Bank statement ending cash balance $2,000
General ledger cash balance ending 3,250
Bank monthly service charge 45
Deposits in transit 2,500
Outstanding checks 1,500
NSF check returned with bank statement 205

a. $3,000
b. $4,250
c. $4,000
d. $5,500

13. Determine the adjusted cash balance per bank for Santa's Packaging on November 30, from the following information.
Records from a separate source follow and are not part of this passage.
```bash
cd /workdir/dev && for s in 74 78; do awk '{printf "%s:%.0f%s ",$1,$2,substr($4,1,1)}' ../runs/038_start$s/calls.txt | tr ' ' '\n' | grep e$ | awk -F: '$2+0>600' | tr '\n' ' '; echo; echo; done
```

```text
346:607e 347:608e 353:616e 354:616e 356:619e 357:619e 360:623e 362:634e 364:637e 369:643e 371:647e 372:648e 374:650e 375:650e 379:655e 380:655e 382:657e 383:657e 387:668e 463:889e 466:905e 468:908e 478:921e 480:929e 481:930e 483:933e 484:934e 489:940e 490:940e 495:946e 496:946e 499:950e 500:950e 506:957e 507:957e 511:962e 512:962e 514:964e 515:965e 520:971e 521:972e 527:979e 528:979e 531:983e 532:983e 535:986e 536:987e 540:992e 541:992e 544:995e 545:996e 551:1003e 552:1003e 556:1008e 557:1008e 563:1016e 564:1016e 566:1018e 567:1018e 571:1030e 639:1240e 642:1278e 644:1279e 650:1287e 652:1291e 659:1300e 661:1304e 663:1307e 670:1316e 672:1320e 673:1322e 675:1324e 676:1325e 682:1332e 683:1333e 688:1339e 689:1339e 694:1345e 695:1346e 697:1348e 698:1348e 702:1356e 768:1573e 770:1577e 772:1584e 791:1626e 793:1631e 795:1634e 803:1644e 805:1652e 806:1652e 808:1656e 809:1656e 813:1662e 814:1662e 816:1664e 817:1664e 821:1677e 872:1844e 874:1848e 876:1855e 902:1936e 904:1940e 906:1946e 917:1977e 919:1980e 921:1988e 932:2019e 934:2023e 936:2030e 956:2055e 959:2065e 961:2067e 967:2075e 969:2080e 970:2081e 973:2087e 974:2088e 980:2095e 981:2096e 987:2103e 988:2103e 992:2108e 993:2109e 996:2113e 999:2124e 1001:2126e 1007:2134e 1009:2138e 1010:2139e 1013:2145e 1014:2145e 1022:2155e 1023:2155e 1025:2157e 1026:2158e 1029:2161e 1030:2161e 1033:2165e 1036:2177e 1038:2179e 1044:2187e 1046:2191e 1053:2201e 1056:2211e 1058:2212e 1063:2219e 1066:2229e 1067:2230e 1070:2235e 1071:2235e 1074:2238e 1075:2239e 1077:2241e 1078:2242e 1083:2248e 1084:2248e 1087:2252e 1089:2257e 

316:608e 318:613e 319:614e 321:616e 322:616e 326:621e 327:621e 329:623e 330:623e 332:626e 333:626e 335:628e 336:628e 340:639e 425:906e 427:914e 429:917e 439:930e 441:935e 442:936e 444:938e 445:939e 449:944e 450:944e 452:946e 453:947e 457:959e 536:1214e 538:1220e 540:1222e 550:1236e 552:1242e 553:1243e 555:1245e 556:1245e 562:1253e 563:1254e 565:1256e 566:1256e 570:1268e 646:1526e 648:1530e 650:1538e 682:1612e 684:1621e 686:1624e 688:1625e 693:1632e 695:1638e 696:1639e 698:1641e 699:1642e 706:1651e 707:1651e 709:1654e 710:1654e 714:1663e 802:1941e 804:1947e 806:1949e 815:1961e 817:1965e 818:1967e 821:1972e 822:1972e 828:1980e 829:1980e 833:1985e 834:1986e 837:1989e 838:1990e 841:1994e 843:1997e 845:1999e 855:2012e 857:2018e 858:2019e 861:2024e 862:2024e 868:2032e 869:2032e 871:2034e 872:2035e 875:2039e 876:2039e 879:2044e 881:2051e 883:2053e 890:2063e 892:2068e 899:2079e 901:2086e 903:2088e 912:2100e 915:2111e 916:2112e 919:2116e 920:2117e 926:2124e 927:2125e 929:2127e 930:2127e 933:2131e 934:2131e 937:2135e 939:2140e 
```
Cash balance on the bank statement $2,350
Customer's check returned' NSF 500
Customer's note collected by the bank 600
Deposits in transit, November 30 1,400
Outstanding checks, November 30 2,650

a. $1,250
b. $1,100
c. $1,550
d. $1,350

14. The May bank statement for Accounting Services shows a balance of $6,300, but the balance per books shows a cash balance of $7,980. Other information includes:

1. A check for $200 to pay the electric bill was recorded on the books as $20.
2. Included on the bank statement was a note collected by the bank for $400 plus interest of $30.
3. Checks outstanding totaled $260.
4. Bank service charges were $50.
5. Deposits in transit were $2,140.

The adjusted cash balance at the end of August should be:

a. $9,810.
b. $7,620.
c. $7,980.
d. $8,180.

15. Which item should be added to the company's book balance during the bank reconciliation?
a. Deposit in transit
b. Check outstanding
c. Bank service charge
d. Note collected by the bank

16. Which item(s) will require a journal entry to update the balance in the Cash account?
a. checks outstanding and deposits in transit.
b. bank service charges, note collected by the bank, and deposits in transit.
c. bank service charges, note collected by the bank, and error made by Accounting Services.
d. None of these answers are correct.

17. Which of the following bank reconciliation items would be reflected in a journal entry?
a. Error made by the bank
b. Outstanding checks
c. Bank service charges
d. Deposit in transit

18. The journal entry to reverse the entry of a customer's nonsufficient funds check would include a:
a. debit to Cash.
b. credit to Cash.
c. debit to Accounts Payable.
d. credit to Accounts Receivable.

19. From the bank reconciliation no entry was recorded for deposits in transit. This would cause:
a. assets to be overstated.
b. assets to be understated.
c. no impact since deposits in transit are already included in the balance per books.
d. no impact since deposits are not recorded on the books.

20. A bank service charge would be included on the bank reconciliation as a(n):
a. addition to the balance per books.
b. subtraction from the balance per books.
c. addition to the balance per bank.
d. subtraction from the balance per bank.